Al-Bazz Dalal Y.ORCID,Nelson Andrew J.ORCID,Burgess JamieORCID,Petropoulos Ioannis N.,Nizza Jael,Marshall Anne,Brown EmilyORCID,Cuthbertson Daniel J.,Marshall Andrew G.ORCID,Malik Rayaz A.ORCID,Alam Uazman

Abstract

There is currently no FDA-approved disease-modifying therapy for diabetic peripheral neuropathy (DPN). Nerve conduction velocity (NCV) is an established primary endpoint of disease-modifying therapies in DPN and clinical trials have been powered with an assumed decline of 0.5 m/s/year. This paper sought to establish the time-dependent change in NCV associated with a placebo, compared to that observed in the active intervention group. A literature search identified twenty-one double-blind, randomised controlled trials in DPN of ≥1 year duration conducted between 1971 and 2021. We evaluated changes in neurophysiology, with a focus on peroneal motor and sural sensory NCV and amplitude in the placebo and treatment groups.
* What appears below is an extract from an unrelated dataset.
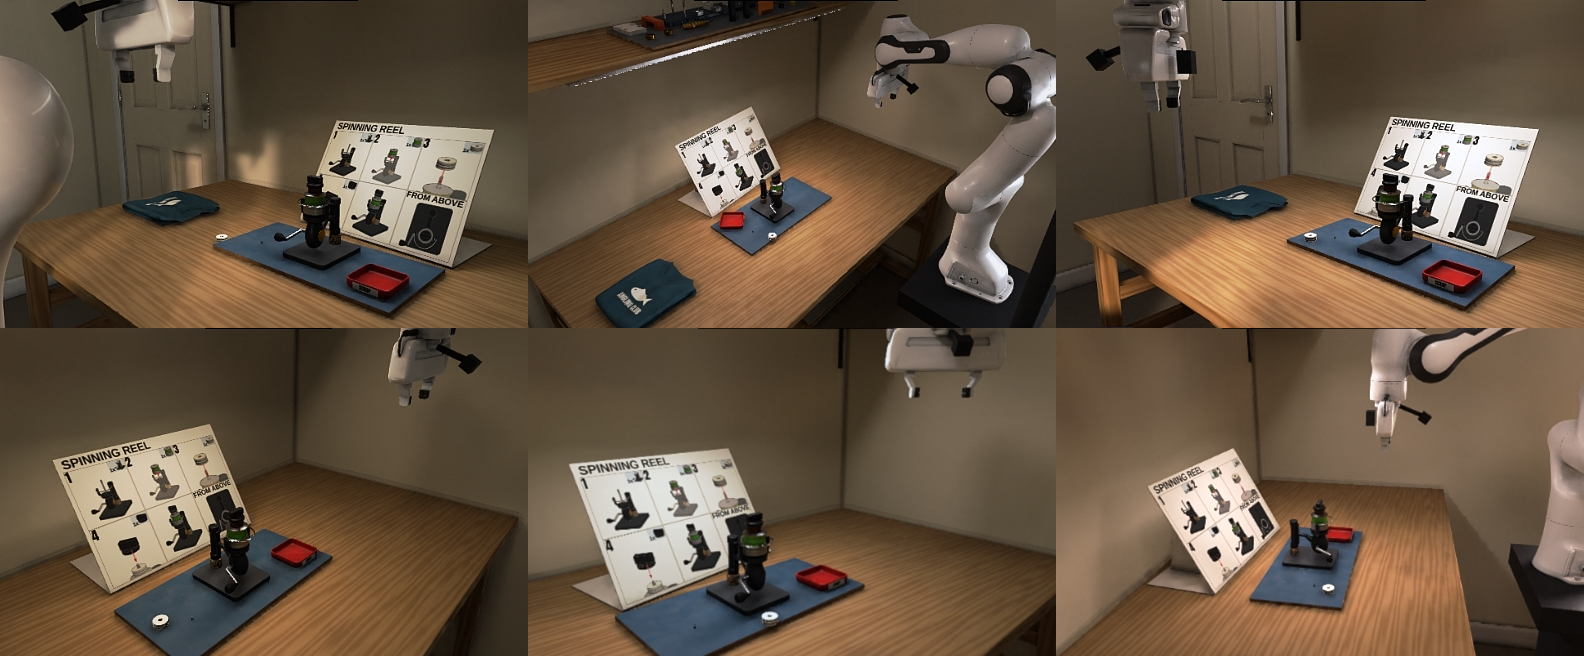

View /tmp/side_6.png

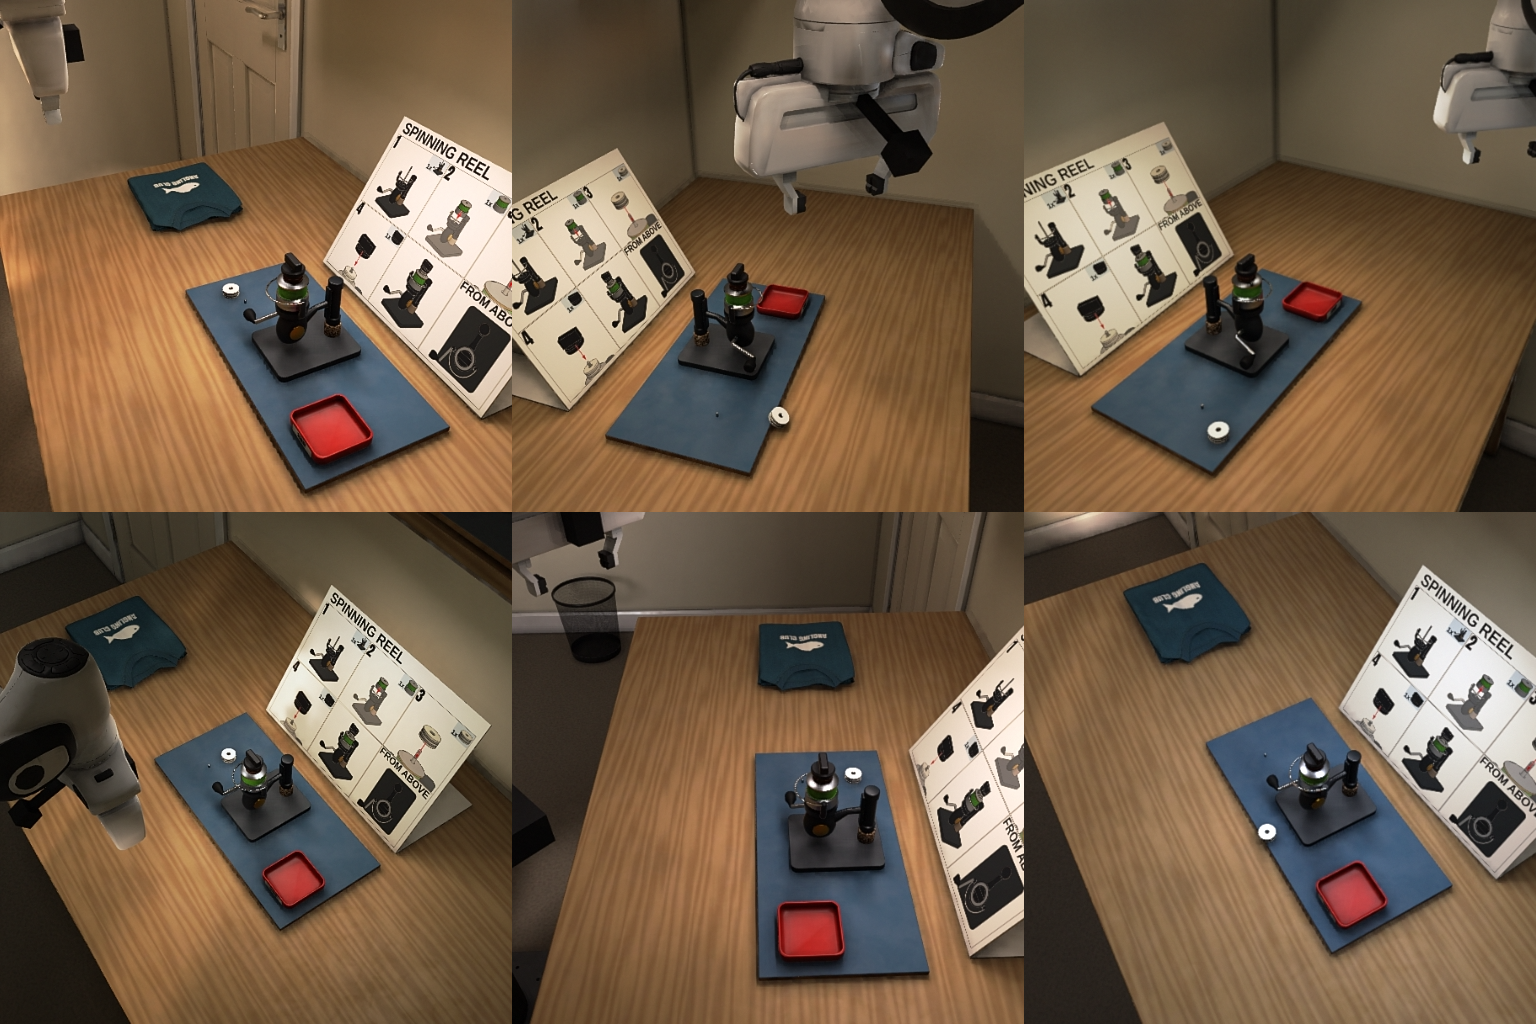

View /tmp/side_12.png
There was significant variability in the change and direction of change (reduction/increase) in NCV in the placebo arm, as well as variability influenced by the anatomical site of neurophysiological measurement within a given clinical trial. A critical re-evaluation of efficacy trials should consider placebo-adjusted effects and present the placebo-subtracted change in NCV rather than assume a universal annual decline of 0.5 m/s/year. Importantly, endpoints such as corneal confocal microscopy (CCM) have demonstrated early nerve repair, whilst symptoms and NCV have not changed, and should thus be considered as a viable alternative.

Publisher

MDPI AG

Subject

Clinical Biochemistry

Reference76 articles.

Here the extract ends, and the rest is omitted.